Plagiarism detection software: legal and pedagogical issues

P Todd

Law Teacher, Vol. 44, No. 2, 2010, pp137-148

If universities are to continue to use essay-based coursework as a basis of assessment, we have to have confidence in it. The ease with which students can compile essays from Internet-based sources is a known and probably growing problem. Knowing of its existence, as professionals we are surely under an obligation to employ the best available techniques to counter it. In principle, at least, the Internet can be used to conquer plagiarism, at least as successfully as, up to now, it has facilitated it. But using the Internet to fight a problem exacerbated by the Internet raises issues of both a legal and pedagogical nature. It is these issues which are examined in this article.

It is necessary to dispel the myth that plagiarism detection software is effective only at combating cutting and pasting from Internet sources, and not, for example, the more traditional types of plagiarism, such as copying passages from books. It may not happen for other reasons, but from a purely technical standpoint it should be possible to counter all types of plagiarism, at any rate in essay-based coursework, and put ourselves into a better position than we were in during the pre-Internet era.

Nor are the uses of plagiarism detection software limited to the matter of guarding against the known and obvious pitfalls of plagiarism. It can assist examiners by showing how essays are constructed, whether or not they are technically plagiarised. It can be useful in supervision and examination of theses. Plagiarism detection software can be useful for the students themselves, before finally submitting their work (arguably they should already know where their essays are sourced from, but poor note-taking may lead to mistakes and failures of attribution).

One way of avoiding plagiarism is to set tasks which make plagiarism more difficult. We may nonetheless legitimately conclude that there are skills which can be best assessed using the traditional long essay, written over an extended period – it is, after all, essentially what we are doing when we write our own academic pieces. If that is accepted, then the issue is whether we should be forced by the cheats to abandon an assessment practice for which there are sound pedagogical justifications. Surely not, if there are other ways of countering the problem.

In order to use plagiarism detection software, it is necessary for the marker to have the essays in a digital form. Alternatively, scanning and OCR software can be used, but the OCR software needs to be almost 100 per cent accurate to be of value. With the continuing improvement of screens, and the increasing familiarity of academics with on-screen reading and editing of email, it seems difficult to believe that objections to online submission are sustainable, other than in the very short term.

A fear held by students is that we will not use it properly, that we will place too much reliance on the machine. Clearly, it is our responsibility to act professionally, to allay these fears.

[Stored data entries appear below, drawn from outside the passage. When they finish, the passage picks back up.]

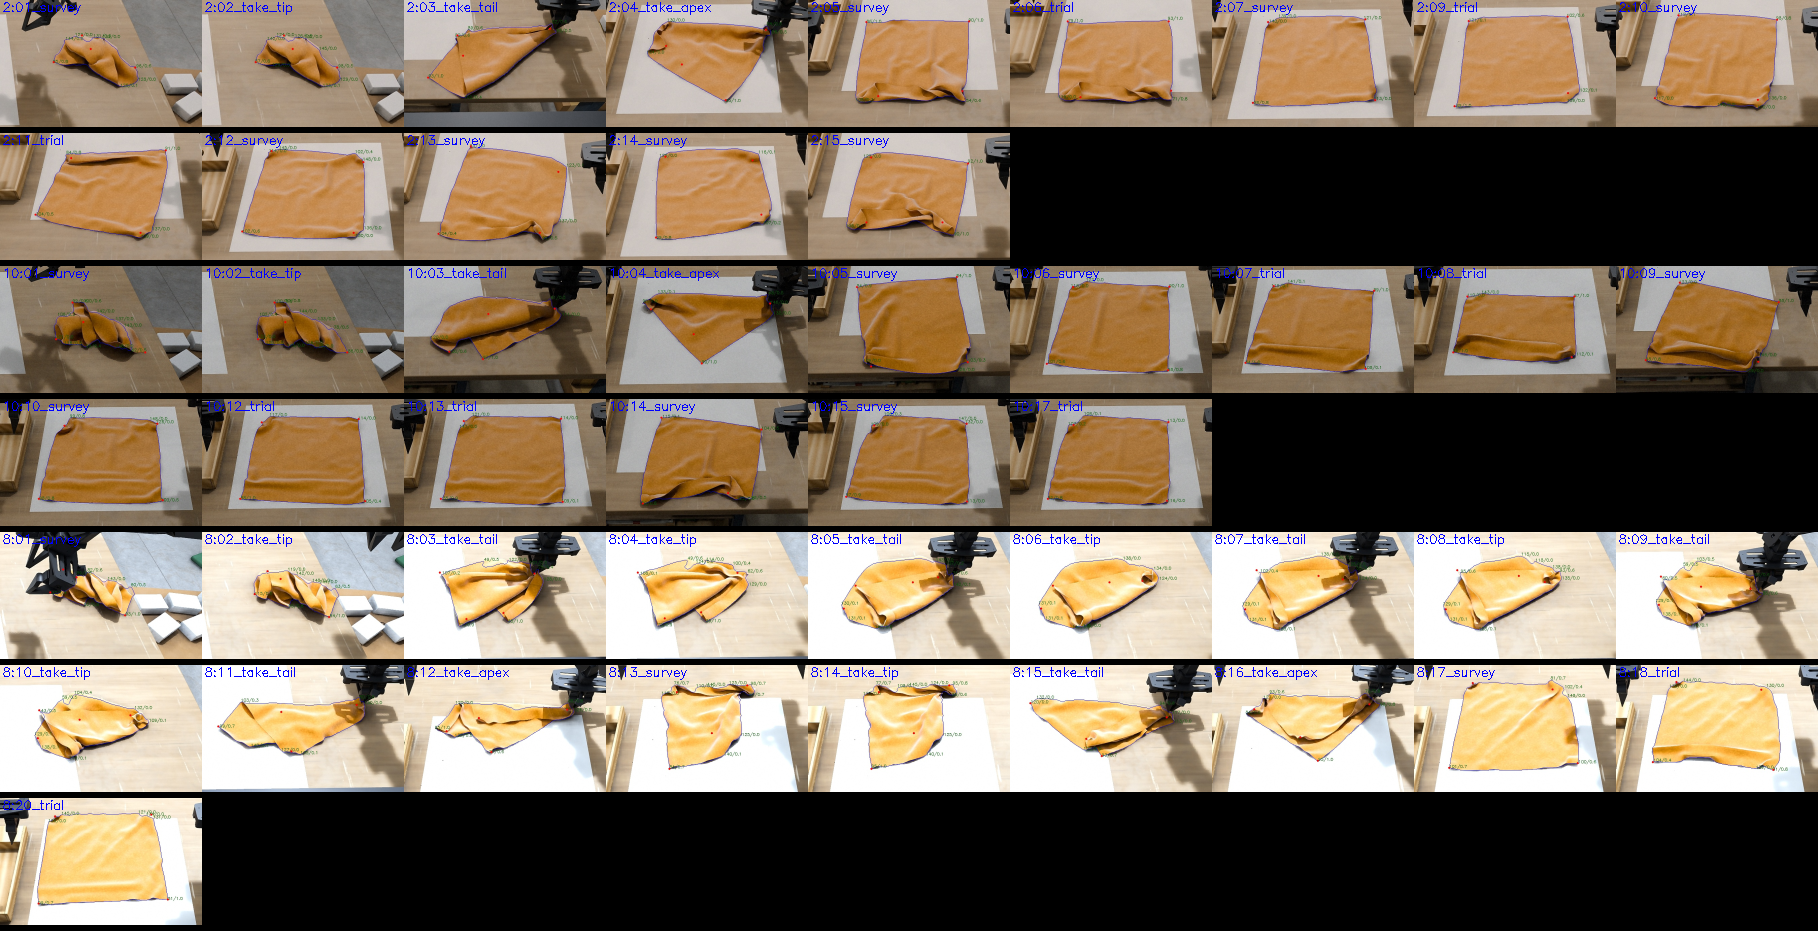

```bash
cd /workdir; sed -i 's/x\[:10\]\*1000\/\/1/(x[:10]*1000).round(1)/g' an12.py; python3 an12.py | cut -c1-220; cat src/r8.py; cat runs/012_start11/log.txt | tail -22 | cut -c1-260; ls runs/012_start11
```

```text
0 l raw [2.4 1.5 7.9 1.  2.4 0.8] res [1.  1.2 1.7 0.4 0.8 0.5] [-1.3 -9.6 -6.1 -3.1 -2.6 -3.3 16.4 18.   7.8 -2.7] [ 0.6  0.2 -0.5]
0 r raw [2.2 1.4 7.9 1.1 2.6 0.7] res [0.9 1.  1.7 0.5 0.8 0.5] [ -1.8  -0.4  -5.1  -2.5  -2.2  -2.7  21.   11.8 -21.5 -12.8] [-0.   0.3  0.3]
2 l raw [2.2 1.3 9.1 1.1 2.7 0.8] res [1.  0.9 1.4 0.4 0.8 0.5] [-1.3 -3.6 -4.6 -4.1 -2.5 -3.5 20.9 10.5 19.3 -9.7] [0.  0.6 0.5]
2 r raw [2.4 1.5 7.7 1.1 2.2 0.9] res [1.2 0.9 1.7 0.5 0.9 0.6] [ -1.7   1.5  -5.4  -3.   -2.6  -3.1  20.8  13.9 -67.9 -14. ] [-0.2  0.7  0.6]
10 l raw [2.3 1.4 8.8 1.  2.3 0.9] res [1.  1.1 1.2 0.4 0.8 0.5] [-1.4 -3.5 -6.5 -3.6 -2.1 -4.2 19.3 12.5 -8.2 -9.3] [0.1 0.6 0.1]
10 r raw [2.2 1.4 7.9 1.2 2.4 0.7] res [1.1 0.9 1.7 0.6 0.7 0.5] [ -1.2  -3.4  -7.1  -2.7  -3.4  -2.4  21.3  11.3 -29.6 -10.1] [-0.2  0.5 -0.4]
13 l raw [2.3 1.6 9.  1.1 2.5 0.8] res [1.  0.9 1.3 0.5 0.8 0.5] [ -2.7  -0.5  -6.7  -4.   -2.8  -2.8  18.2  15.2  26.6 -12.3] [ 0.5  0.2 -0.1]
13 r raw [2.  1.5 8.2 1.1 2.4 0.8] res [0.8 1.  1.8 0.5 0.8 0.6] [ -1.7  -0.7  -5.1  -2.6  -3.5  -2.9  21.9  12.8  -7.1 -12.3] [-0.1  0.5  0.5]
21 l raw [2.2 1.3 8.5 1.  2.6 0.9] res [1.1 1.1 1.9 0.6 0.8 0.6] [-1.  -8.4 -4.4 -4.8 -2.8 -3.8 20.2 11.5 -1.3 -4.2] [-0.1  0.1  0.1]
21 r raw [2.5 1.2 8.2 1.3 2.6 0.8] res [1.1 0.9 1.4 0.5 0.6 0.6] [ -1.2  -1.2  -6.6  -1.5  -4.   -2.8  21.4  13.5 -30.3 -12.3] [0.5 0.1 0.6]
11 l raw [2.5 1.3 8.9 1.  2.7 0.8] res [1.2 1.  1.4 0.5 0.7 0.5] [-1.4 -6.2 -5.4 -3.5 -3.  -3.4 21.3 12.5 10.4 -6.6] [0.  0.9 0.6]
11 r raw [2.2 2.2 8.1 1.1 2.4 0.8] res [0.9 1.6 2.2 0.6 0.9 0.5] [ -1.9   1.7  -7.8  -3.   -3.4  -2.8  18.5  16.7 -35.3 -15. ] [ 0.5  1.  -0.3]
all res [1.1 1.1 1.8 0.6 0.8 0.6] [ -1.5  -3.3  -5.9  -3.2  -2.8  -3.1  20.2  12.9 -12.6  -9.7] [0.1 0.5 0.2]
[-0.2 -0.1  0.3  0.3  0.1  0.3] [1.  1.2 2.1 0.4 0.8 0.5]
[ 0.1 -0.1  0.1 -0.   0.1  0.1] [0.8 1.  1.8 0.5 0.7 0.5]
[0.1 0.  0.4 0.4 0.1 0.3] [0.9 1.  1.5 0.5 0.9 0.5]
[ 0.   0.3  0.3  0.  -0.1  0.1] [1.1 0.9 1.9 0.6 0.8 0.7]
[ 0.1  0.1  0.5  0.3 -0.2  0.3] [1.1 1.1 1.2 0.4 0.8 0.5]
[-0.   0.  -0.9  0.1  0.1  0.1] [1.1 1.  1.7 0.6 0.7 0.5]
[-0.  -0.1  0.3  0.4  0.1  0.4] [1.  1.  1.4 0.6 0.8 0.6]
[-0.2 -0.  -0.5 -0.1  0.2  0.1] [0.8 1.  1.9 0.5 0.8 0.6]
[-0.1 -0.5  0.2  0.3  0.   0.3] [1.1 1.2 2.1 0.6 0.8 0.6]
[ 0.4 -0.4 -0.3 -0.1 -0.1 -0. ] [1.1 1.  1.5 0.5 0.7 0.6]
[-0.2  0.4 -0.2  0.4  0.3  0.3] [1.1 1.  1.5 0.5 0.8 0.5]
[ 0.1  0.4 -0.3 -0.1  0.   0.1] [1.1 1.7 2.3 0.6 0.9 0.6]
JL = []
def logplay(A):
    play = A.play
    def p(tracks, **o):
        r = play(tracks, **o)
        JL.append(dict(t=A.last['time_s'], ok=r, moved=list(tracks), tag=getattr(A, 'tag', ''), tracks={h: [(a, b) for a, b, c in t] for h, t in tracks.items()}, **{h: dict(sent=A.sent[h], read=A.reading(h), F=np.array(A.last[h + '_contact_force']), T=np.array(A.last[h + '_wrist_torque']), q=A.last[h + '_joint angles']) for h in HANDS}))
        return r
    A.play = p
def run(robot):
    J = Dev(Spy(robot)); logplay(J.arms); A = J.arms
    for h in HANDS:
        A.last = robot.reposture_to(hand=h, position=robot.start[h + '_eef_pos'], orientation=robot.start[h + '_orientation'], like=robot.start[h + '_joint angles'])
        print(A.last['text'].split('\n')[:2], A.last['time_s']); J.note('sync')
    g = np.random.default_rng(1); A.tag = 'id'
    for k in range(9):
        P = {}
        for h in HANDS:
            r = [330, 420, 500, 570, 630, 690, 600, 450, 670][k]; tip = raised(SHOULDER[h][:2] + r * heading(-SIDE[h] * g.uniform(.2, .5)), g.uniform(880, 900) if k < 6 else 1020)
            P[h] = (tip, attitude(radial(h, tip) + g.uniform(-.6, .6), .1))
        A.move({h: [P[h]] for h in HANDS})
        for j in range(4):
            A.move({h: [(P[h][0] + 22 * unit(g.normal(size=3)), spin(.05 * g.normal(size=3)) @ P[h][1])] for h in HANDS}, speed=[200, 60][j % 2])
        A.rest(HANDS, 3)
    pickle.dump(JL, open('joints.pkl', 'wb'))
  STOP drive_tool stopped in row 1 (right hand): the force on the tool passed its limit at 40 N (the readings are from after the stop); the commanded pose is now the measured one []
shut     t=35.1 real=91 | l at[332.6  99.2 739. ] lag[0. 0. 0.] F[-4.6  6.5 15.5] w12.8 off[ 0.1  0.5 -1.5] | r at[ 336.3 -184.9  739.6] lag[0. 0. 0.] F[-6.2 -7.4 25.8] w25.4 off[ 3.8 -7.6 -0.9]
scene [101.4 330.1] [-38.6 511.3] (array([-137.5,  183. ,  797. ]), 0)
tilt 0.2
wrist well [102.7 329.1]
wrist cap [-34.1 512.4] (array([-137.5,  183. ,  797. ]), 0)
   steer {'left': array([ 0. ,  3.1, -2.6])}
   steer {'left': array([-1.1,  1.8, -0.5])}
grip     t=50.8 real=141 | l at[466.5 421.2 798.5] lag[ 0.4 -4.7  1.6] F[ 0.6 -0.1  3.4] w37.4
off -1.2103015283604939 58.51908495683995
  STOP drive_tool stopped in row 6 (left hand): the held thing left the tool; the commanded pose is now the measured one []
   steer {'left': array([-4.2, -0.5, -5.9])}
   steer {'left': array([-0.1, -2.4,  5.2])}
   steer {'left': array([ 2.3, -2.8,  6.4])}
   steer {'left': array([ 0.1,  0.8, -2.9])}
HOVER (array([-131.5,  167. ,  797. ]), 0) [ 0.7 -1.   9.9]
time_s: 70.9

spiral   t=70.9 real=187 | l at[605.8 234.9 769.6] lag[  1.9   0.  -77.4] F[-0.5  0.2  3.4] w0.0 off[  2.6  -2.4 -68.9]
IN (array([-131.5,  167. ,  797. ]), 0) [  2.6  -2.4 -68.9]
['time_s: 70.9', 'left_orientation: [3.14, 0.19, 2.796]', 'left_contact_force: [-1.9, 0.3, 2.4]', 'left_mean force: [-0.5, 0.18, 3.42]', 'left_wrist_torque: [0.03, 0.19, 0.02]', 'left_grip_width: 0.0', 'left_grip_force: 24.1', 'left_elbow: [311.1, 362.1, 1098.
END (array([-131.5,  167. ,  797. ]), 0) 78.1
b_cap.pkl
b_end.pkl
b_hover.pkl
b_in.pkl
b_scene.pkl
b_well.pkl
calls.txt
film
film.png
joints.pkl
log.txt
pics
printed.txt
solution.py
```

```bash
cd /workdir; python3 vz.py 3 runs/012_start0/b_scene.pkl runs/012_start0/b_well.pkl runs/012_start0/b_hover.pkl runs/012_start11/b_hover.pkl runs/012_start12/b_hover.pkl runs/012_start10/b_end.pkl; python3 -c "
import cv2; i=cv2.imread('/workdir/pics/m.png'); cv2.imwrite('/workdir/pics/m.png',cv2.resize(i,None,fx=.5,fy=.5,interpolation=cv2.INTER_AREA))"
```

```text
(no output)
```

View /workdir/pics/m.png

There are three main techniques used by the software packages currently available. First (fairly obviously), there are those which employ search engine techniques, to find matches on the Internet. Secondly, there are those which find similarities between files on a single computer; these are intended primarily to detect collusion. Thirdly, there are those, of which Turnitin is the best-known example, which build up their own archive databases from past essay submissions, and agreements with publishers. It is this third type which provides us with the tools to defeat plagiarism from any source, whether or not that source is Internet-derived.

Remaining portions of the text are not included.